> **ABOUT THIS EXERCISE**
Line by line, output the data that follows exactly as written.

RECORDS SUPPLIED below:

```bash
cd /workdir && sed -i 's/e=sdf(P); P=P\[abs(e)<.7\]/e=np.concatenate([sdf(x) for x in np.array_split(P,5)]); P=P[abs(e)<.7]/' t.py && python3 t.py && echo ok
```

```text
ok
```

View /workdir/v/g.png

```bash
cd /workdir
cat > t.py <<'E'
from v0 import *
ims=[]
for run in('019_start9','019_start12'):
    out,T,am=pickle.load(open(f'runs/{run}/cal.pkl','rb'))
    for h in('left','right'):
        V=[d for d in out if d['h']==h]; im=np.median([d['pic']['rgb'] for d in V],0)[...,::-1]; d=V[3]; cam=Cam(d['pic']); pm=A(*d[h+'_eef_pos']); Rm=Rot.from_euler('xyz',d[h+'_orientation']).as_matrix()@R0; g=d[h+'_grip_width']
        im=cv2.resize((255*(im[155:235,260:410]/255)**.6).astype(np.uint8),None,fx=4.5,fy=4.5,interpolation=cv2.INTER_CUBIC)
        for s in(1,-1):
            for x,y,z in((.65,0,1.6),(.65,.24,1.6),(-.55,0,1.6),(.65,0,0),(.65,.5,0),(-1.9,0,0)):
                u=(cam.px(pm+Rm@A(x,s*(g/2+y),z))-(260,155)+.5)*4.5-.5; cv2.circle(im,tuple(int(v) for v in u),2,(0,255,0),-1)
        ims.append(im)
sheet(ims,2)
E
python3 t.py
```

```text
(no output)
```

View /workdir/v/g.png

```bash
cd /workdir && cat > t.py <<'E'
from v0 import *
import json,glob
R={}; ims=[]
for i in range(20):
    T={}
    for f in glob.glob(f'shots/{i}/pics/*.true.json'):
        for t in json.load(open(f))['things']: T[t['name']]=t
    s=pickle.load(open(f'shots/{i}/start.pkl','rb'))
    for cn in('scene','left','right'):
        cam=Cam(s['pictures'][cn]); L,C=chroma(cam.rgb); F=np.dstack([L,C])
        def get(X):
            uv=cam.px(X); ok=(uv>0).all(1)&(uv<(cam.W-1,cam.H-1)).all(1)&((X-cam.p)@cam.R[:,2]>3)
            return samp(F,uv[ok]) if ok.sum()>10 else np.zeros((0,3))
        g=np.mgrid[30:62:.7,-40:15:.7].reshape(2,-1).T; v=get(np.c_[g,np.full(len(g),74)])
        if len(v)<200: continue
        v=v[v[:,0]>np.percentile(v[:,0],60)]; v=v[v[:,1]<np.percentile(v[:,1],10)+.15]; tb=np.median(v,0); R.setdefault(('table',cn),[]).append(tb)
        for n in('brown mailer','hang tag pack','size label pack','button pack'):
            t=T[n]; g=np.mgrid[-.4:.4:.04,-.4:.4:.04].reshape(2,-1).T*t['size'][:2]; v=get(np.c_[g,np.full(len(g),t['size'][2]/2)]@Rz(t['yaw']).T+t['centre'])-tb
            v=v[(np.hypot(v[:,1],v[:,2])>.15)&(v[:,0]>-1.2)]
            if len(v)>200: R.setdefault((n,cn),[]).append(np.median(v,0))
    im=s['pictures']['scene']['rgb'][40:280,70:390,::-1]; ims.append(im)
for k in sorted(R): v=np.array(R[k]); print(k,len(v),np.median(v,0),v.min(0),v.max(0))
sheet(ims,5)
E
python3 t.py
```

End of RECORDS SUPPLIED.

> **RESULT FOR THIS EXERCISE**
```bash
cd /workdir && sed -i 's/e=sdf(P); P=P\[abs(e)<.7\]/e=np.concatenate([sdf(x) for x in np.array_split(P,5)]); P=P[abs(e)<.7]/' t.py && python3 t.py && echo ok
```

```text
ok
```

View /workdir/v/g.png

```bash
cd /workdir
cat > t.py <<'E'
from v0 import *
ims=[]
for run in('019_start9','019_start12'):
    out,T,am=pickle.load(open(f'runs/{run}/cal.pkl','rb'))
    for h in('left','right'):
        V=[d for d in out if d['h']==h]; im=np.median([d['pic']['rgb'] for d in V],0)[...,::-1]; d=V[3]; cam=Cam(d['pic']); pm=A(*d[h+'_eef_pos']); Rm=Rot.from_euler('xyz',d[h+'_orientation']).as_matrix()@R0; g=d[h+'_grip_width']
        im=cv2.resize((255*(im[155:235,260:410]/255)**.6).astype(np.uint8),None,fx=4.5,fy=4.5,interpolation=cv2.INTER_CUBIC)
        for s in(1,-1):
            for x,y,z in((.65,0,1.6),(.65,.24,1.6),(-.55,0,1.6),(.65,0,0),(.65,.5,0),(-1.9,0,0)):
                u=(cam.px(pm+Rm@A(x,s*(g/2+y),z))-(260,155)+.5)*4.5-.5; cv2.circle(im,tuple(int(v) for v in u),2,(0,255,0),-1)
        ims.append(im)
sheet(ims,2)
E
python3 t.py
```

```text
(no output)
```

View /workdir/v/g.png

```bash
cd /workdir && cat > t.py <<'E'
from v0 import *
import json,glob
R={}; ims=[]
for i in range(20):
    T={}
    for f in glob.glob(f'shots/{i}/pics/*.true.json'):
        for t in json.load(open(f))['things']: T[t['name']]=t
    s=pickle.load(open(f'shots/{i}/start.pkl','rb'))
    for cn in('scene','left','right'):
        cam=Cam(s['pictures'][cn]); L,C=chroma(cam.rgb); F=np.dstack([L,C])
        def get(X):
            uv=cam.px(X); ok=(uv>0).all(1)&(uv<(cam.W-1,cam.H-1)).all(1)&((X-cam.p)@cam.R[:,2]>3)
            return samp(F,uv[ok]) if ok.sum()>10 else np.zeros((0,3))
        g=np.mgrid[30:62:.7,-40:15:.7].reshape(2,-1).T; v=get(np.c_[g,np.full(len(g),74)])
        if len(v)<200: continue
        v=v[v[:,0]>np.percentile(v[:,0],60)]; v=v[v[:,1]<np.percentile(v[:,1],10)+.15]; tb=np.median(v,0); R.setdefault(('table',cn),[]).append(tb)
        for n in('brown mailer','hang tag pack','size label pack','button pack'):
            t=T[n]; g=np.mgrid[-.4:.4:.04,-.4:.4:.04].reshape(2,-1).T*t['size'][:2]; v=get(np.c_[g,np.full(len(g),t['size'][2]/2)]@Rz(t['yaw']).T+t['centre'])-tb
            v=v[(np.hypot(v[:,1],v[:,2])>.15)&(v[:,0]>-1.2)]
            if len(v)>200: R.setdefault((n,cn),[]).append(np.median(v,0))
    im=s['pictures']['scene']['rgb'][40:280,70:390,::-1]; ims.append(im)
for k in sorted(R): v=np.array(R[k]); print(k,len(v),np.median(v,0),v.min(0),v.max(0))
sheet(ims,5)
E
python3 t.py
```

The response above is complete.